Та же проблема была и в предыдущем фильме Тодоровского и Островского “Любовник”. Два мужика — муж и любовник умершей женщины — всю дорогу выясняли, кого же она любила, да почему изменяла, да чего же ей не хватало, — но так ни к чему и не пришли. Словно женщины и не было вовсе, словно бы пятнадцать лет они прожили рядом с фантомом, занимаясь исключительно самими собой и своими переживаниями.
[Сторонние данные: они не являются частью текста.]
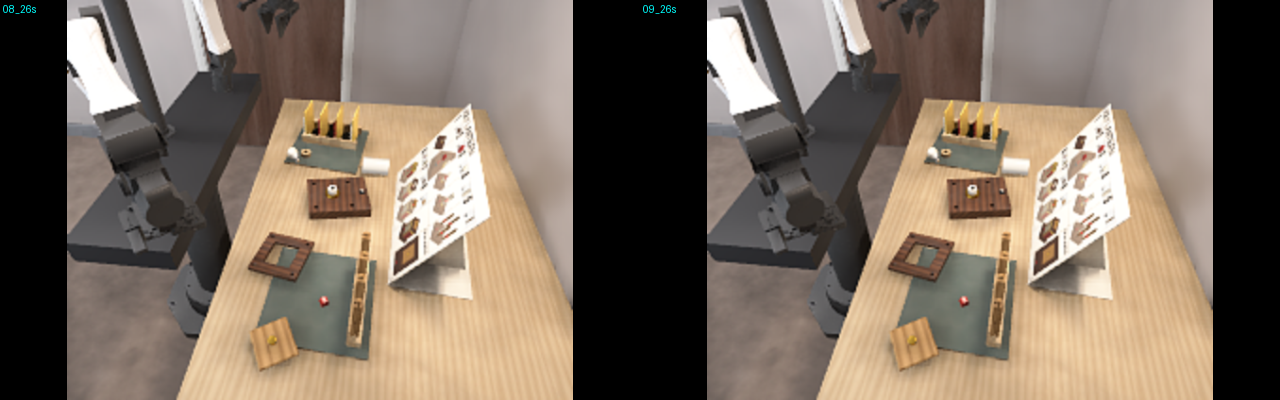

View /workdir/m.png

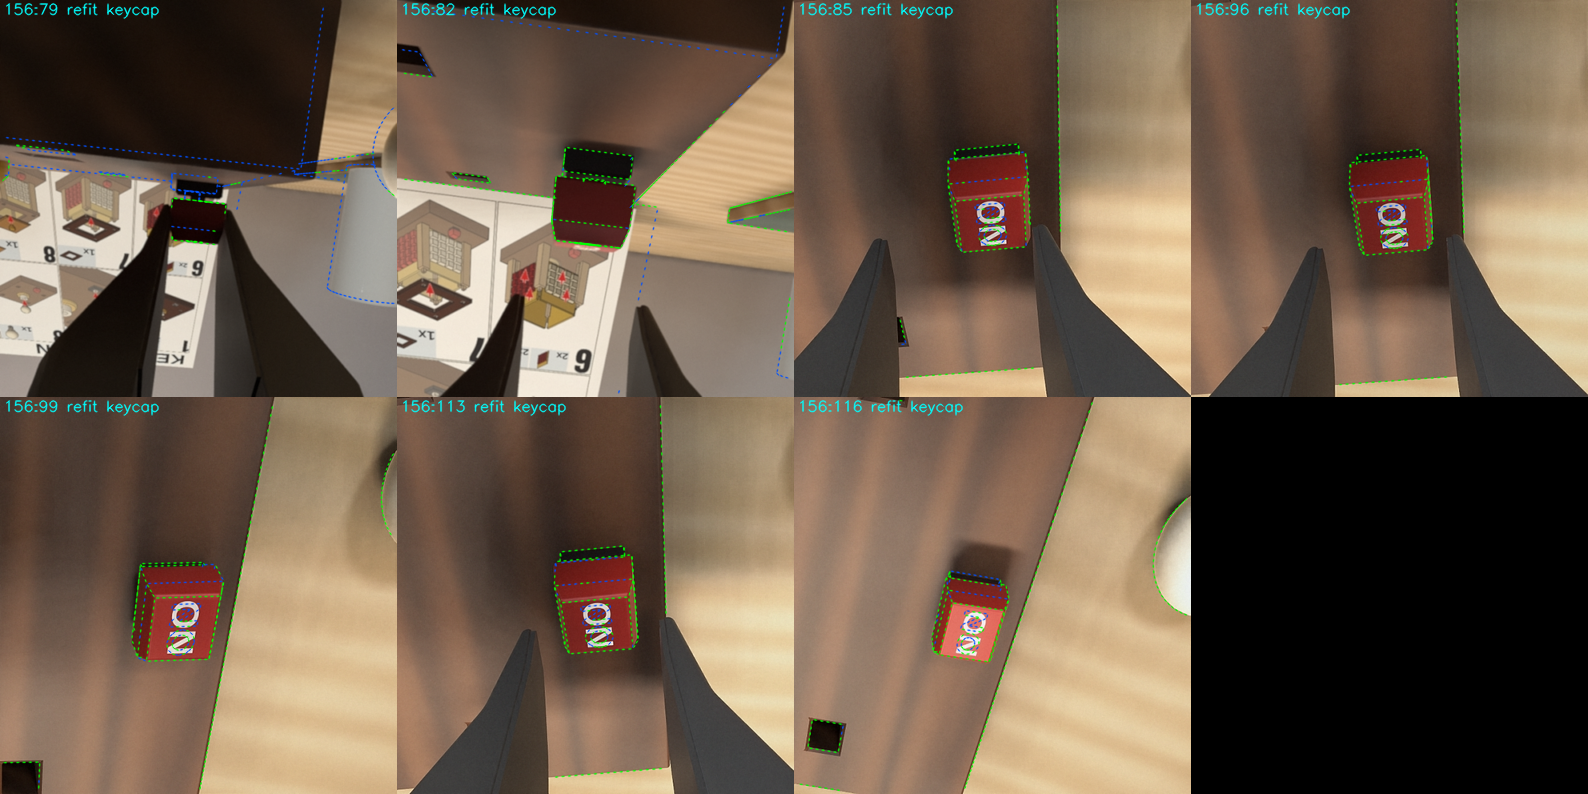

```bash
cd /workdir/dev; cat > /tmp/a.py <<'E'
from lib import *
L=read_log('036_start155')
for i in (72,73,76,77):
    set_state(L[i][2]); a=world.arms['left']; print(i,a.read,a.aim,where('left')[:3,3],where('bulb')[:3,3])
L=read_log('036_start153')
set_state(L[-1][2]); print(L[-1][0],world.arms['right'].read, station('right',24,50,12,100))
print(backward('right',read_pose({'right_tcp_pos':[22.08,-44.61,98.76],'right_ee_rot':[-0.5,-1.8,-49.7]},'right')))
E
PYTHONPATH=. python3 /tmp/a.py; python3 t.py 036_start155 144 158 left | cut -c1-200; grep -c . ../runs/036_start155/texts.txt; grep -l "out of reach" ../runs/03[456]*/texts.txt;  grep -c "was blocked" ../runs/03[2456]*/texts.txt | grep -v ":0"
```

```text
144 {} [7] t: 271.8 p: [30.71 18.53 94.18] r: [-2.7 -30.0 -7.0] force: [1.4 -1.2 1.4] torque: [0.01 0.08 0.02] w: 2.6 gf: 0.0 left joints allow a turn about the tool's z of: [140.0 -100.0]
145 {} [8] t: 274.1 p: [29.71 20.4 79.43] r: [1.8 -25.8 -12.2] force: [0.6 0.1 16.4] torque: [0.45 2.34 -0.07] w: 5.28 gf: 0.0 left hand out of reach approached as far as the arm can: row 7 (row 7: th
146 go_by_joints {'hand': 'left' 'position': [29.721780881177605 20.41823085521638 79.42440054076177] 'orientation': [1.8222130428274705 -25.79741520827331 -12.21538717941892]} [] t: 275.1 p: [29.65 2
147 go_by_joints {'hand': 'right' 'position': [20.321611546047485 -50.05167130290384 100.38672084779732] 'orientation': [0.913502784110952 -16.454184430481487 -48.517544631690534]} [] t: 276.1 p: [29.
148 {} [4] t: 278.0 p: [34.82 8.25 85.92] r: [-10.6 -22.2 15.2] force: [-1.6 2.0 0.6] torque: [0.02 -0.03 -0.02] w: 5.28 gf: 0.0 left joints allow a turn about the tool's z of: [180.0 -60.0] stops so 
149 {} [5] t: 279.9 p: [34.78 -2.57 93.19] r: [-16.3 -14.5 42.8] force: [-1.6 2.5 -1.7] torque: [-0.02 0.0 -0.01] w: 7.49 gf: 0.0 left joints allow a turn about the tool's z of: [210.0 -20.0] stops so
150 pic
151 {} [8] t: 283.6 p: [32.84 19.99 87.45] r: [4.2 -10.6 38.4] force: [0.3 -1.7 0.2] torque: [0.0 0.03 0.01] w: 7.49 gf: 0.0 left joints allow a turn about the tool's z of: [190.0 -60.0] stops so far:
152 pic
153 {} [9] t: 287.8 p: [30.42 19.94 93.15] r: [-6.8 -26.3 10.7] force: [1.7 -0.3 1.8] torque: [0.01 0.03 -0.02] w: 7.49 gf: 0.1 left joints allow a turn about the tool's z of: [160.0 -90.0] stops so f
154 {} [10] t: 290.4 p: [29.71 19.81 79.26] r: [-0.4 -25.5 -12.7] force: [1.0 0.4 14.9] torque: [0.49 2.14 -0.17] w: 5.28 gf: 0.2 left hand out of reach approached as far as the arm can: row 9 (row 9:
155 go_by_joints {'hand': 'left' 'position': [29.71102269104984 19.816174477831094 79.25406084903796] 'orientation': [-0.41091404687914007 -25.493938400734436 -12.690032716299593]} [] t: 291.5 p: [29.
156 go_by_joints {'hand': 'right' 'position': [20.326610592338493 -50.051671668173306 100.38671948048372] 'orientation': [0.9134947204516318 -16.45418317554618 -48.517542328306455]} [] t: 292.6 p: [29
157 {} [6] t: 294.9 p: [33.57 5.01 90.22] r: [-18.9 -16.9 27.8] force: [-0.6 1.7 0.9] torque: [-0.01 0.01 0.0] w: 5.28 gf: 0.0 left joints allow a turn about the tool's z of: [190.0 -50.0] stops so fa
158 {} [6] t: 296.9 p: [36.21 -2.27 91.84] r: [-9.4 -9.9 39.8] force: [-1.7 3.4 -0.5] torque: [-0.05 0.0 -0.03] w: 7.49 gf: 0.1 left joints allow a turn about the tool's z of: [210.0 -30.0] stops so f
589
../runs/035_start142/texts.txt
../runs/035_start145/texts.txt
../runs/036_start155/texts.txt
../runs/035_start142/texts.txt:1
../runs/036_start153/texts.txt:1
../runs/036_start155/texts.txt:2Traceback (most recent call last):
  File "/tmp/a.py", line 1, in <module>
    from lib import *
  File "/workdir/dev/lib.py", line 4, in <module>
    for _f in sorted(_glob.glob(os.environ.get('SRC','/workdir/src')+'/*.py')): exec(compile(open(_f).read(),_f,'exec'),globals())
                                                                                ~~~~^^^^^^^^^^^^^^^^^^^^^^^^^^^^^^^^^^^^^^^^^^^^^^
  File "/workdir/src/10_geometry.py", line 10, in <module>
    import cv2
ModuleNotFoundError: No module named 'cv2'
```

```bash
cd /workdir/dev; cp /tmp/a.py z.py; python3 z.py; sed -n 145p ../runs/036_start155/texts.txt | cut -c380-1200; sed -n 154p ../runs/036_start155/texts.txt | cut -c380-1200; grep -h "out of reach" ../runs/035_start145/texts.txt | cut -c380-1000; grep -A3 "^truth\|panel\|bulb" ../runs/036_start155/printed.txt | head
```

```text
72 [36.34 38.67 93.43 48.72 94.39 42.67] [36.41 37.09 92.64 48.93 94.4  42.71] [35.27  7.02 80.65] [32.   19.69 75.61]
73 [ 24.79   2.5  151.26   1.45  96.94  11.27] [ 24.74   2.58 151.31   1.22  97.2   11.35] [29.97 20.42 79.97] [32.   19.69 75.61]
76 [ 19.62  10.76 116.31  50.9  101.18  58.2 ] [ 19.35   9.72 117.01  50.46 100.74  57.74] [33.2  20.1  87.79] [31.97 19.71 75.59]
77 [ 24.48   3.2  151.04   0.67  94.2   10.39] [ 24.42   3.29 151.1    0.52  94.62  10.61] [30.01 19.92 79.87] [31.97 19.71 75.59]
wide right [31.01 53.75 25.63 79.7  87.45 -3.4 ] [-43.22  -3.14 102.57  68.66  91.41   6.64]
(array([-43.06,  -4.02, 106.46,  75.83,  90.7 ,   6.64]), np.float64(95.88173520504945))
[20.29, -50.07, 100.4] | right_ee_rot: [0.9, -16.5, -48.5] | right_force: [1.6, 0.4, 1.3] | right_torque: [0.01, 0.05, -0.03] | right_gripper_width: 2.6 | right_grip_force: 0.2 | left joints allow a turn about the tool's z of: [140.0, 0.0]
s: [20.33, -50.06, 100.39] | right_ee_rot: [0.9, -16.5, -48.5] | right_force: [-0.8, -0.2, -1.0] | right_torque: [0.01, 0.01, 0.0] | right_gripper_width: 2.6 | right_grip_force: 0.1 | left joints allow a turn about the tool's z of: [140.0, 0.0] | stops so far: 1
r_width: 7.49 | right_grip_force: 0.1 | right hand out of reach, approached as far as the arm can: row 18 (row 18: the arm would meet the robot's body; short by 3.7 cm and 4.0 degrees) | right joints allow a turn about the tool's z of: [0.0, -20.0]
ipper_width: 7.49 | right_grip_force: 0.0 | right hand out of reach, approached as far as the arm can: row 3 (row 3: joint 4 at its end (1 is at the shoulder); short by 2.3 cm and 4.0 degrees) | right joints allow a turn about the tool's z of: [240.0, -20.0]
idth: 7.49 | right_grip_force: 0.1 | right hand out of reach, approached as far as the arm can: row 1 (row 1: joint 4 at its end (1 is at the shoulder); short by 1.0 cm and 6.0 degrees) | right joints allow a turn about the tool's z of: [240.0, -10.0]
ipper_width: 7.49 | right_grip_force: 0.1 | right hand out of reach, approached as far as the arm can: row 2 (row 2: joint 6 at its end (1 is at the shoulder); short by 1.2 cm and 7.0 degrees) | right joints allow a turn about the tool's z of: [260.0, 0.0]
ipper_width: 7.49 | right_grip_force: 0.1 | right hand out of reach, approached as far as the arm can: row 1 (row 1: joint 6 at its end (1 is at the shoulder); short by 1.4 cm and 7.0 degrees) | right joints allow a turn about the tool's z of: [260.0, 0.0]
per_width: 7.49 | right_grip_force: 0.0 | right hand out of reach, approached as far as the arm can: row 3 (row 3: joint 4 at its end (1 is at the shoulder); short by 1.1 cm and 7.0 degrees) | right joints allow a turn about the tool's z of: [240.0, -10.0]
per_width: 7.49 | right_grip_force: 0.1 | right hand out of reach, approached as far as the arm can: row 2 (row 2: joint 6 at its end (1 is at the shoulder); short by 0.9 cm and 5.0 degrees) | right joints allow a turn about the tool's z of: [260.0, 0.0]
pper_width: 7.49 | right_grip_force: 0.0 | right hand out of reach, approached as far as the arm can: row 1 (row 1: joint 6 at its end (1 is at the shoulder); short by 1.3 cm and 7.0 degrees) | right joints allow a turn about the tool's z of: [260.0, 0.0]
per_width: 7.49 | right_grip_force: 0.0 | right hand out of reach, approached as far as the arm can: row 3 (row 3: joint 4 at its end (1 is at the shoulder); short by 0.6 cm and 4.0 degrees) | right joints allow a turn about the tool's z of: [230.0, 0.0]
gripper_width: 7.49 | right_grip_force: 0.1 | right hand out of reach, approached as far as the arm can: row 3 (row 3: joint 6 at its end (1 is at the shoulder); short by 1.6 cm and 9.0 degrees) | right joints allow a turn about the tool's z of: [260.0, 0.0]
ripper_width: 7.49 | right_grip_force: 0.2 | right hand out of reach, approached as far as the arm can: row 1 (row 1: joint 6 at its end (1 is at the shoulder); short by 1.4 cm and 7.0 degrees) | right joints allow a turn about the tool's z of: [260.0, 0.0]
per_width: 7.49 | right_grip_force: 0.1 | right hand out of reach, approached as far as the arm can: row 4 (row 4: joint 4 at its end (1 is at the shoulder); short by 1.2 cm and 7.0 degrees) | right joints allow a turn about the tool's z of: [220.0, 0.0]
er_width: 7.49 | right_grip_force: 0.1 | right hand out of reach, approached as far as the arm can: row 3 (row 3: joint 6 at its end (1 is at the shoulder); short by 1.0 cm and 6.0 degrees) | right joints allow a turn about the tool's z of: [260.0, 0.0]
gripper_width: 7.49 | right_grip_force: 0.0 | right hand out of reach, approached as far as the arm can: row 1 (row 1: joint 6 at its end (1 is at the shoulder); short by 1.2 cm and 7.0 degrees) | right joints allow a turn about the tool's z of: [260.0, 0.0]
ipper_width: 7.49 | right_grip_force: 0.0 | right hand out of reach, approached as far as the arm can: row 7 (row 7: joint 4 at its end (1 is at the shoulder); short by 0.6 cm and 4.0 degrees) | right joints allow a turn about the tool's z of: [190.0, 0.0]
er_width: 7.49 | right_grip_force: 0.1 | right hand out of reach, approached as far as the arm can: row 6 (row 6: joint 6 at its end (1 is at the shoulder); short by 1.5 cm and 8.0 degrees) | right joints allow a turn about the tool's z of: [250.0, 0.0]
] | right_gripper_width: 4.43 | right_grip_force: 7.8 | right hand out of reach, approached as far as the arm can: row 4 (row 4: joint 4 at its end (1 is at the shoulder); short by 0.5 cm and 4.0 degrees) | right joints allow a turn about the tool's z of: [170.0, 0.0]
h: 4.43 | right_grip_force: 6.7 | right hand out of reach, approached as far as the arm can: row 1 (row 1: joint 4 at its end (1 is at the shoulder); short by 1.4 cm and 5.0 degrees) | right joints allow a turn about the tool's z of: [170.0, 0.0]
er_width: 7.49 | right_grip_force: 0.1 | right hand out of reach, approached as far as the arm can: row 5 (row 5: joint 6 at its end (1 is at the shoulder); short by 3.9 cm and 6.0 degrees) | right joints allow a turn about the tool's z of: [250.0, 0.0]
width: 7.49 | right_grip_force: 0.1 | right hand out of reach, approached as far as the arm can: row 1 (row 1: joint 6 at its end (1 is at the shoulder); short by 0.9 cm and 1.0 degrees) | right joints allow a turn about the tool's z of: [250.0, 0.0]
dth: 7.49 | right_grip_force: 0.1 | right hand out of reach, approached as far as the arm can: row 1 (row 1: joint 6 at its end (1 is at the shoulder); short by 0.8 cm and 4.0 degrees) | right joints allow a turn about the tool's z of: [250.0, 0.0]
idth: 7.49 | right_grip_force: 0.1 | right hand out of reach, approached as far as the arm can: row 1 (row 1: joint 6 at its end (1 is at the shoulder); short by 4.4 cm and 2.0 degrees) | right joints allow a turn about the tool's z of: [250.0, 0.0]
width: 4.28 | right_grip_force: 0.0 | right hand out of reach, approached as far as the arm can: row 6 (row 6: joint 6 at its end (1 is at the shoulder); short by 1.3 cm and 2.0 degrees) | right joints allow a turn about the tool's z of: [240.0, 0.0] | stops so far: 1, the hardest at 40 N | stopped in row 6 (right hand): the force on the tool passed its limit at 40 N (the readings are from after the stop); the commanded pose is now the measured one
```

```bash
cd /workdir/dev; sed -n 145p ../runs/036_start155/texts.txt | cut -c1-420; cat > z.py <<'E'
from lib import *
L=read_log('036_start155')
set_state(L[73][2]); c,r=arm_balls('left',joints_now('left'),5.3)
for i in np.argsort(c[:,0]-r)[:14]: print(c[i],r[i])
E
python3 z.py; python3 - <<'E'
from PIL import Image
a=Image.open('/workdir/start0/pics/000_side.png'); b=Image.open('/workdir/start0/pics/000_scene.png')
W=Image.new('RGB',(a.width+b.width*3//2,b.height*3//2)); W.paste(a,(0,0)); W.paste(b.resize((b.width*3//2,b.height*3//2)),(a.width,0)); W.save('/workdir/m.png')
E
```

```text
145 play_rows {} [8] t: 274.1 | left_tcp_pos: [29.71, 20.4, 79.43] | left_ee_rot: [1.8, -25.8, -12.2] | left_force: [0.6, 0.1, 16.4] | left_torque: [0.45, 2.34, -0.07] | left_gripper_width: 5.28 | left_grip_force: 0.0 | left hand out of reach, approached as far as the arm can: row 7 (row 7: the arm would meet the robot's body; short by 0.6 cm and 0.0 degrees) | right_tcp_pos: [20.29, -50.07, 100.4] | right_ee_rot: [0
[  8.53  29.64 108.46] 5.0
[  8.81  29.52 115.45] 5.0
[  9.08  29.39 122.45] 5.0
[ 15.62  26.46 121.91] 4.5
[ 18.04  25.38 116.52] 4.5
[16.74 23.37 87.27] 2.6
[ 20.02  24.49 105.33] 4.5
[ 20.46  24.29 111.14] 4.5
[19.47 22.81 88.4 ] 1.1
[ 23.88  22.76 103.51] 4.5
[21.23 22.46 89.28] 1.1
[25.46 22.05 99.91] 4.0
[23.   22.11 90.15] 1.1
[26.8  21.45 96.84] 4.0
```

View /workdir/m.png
В фильме “Мой сводный брат Франкенштейн” предмет рефлексий — мальчик — присутствует на экране: живой, убедительный, трогательный, несчастный. Прочие же герои — интеллигенты и гуманисты — озабочены своими деяниями по отношению к нему и оценкой этих деяний со стороны окружающих; но никакой абсолютной, неповторимой ценности этот самый Павлик для них не представляет. Оттого и сдают его так легко, несмотря на благие намерения и хорошее воспитание.

Вот и получается у нас кино про то, что соль — не соленая, мыло не мылится, а гуманизм лишен человечности. И понятно, что в конфликте с ментальностью, замешенной на зовах крови и почвы, такой гуманизм — обречен.